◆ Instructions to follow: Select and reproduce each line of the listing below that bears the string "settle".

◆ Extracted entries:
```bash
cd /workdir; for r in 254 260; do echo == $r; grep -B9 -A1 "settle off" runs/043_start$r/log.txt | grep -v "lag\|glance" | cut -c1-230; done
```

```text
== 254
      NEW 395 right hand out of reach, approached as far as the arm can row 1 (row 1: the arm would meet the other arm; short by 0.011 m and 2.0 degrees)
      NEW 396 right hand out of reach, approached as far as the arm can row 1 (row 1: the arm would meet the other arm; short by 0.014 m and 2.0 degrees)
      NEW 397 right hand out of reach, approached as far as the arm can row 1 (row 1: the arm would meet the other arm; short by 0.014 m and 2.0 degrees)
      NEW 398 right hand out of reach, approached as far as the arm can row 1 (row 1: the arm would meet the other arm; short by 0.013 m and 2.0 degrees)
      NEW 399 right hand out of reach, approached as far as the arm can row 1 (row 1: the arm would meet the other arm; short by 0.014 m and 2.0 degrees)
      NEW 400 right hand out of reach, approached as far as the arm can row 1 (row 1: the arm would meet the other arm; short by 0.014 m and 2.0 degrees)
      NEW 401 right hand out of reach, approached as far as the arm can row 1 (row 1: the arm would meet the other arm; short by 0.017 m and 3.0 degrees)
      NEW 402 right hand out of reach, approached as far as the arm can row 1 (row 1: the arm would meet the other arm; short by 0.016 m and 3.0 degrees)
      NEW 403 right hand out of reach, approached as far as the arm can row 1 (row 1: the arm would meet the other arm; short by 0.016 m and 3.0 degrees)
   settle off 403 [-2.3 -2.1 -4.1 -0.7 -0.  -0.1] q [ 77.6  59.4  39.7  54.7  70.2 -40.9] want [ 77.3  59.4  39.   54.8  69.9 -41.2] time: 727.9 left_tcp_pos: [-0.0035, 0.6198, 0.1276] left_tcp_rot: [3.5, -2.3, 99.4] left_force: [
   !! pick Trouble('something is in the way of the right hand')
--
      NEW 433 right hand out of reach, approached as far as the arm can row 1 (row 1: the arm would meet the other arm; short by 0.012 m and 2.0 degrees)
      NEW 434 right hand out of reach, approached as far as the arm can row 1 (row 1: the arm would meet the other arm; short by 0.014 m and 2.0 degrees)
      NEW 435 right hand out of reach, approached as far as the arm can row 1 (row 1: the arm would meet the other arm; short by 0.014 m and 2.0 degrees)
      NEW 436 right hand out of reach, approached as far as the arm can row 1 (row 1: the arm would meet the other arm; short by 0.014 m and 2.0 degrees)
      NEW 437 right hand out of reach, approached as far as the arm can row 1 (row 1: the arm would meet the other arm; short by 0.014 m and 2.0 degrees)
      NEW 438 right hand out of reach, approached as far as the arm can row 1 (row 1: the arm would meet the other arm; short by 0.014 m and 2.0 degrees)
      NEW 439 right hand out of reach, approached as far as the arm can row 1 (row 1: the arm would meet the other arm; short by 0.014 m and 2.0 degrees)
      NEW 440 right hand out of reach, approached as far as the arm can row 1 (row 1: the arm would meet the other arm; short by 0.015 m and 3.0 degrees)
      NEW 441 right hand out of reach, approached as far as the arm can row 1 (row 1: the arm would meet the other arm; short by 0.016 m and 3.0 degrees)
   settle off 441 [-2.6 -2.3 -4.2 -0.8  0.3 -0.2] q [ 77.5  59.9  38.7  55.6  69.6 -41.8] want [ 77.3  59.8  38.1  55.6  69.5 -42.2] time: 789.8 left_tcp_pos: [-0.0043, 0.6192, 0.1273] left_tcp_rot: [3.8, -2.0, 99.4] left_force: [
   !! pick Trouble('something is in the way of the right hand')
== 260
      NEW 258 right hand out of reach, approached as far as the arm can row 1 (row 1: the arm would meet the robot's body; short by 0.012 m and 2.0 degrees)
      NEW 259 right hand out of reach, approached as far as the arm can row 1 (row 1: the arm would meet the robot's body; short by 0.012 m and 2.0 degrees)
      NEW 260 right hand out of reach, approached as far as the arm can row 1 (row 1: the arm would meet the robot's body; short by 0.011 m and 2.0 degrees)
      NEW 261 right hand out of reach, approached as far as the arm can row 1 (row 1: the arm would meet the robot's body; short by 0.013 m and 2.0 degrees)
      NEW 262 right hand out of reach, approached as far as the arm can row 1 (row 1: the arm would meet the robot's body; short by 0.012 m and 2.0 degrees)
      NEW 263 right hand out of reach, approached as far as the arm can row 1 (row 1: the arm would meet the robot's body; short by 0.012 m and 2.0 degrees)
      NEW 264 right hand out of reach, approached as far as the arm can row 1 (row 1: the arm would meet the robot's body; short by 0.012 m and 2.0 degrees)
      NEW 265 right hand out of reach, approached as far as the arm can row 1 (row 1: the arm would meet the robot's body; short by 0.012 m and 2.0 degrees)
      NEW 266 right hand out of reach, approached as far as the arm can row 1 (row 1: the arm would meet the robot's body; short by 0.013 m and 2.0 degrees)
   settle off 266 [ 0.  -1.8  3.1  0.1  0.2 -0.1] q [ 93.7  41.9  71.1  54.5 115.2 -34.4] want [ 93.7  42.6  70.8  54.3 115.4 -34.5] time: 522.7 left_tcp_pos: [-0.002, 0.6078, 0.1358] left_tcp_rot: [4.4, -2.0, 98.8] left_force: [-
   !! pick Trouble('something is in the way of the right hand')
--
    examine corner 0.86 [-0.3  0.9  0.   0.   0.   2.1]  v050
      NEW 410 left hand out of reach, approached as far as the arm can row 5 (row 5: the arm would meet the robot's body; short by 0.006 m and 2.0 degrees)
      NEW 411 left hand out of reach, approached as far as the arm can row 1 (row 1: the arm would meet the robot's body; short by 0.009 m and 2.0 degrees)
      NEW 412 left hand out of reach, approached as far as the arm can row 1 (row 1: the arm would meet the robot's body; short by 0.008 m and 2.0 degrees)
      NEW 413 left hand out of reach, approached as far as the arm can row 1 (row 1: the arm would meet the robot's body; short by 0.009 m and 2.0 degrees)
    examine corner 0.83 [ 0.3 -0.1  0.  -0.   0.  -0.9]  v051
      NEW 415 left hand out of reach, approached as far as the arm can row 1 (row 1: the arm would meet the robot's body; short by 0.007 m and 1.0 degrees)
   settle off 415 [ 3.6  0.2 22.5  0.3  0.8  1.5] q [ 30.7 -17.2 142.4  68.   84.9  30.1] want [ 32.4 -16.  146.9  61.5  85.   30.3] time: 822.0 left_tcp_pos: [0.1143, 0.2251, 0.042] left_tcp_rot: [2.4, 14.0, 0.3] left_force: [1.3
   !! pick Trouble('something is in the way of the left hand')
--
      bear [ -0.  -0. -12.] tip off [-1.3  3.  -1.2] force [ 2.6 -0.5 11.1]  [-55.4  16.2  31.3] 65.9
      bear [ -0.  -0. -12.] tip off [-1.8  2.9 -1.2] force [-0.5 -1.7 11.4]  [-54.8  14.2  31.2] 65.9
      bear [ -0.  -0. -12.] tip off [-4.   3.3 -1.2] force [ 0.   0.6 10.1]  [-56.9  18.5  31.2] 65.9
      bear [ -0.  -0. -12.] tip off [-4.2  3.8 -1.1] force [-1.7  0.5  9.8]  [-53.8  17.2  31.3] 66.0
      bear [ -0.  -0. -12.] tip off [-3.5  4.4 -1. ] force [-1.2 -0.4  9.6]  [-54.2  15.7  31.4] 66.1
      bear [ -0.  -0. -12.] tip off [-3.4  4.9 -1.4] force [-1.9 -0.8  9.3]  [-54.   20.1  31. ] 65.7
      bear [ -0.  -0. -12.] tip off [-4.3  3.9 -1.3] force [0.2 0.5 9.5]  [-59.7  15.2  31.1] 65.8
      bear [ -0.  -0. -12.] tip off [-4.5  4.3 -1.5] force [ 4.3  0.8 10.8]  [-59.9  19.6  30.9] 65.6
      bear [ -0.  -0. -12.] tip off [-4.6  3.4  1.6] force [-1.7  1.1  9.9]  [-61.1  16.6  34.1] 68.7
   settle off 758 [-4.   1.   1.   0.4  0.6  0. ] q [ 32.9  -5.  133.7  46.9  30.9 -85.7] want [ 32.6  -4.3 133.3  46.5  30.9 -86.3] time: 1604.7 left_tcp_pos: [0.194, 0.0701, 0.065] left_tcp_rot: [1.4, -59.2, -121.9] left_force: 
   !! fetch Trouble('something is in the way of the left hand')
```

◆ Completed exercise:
cd /workdir; for r in 254 260; do echo == $r; grep -B9 -A1 "settle off" runs/043_start$r/log.txt | grep -v "lag\|glance" | cut -c1-230; done
   settle off 403 [-2.3 -2.1 -4.1 -0.7 -0.  -0.1] q [ 77.6  59.4  39.7  54.7  70.2 -40.9] want [ 77.3  59.4  39.   54.8  69.9 -41.2] time: 727.9 left_tcp_pos: [-0.0035, 0.6198, 0.1276] left_tcp_rot: [3.5, -2.3, 99.4] left_force: [
   settle off 441 [-2.6 -2.3 -4.2 -0.8  0.3 -0.2] q [ 77.5  59.9  38.7  55.6  69.6 -41.8] want [ 77.3  59.8  38.1  55.6  69.5 -42.2] time: 789.8 left_tcp_pos: [-0.0043, 0.6192, 0.1273] left_tcp_rot: [3.8, -2.0, 99.4] left_force: [
   settle off 266 [ 0.  -1.8  3.1  0.1  0.2 -0.1] q [ 93.7  41.9  71.1  54.5 115.2 -34.4] want [ 93.7  42.6  70.8  54.3 115.4 -34.5] time: 522.7 left_tcp_pos: [-0.002, 0.6078, 0.1358] left_tcp_rot: [4.4, -2.0, 98.8] left_force: [-
   settle off 415 [ 3.6  0.2 22.5  0.3  0.8  1.5] q [ 30.7 -17.2 142.4  68.   84.9  30.1] want [ 32.4 -16.  146.9  61.5  85.   30.3] time: 822.0 left_tcp_pos: [0.1143, 0.2251, 0.042] left_tcp_rot: [2.4, 14.0, 0.3] left_force: [1.3
   settle off 758 [-4.   1.   1.   0.4  0.6  0. ] q [ 32.9  -5.  133.7  46.9  30.9 -85.7] want [ 32.6  -4.3 133.3  46.5  30.9 -86.3] time: 1604.7 left_tcp_pos: [0.194, 0.0701, 0.065] left_tcp_rot: [1.4, -59.2, -121.9] left_force: 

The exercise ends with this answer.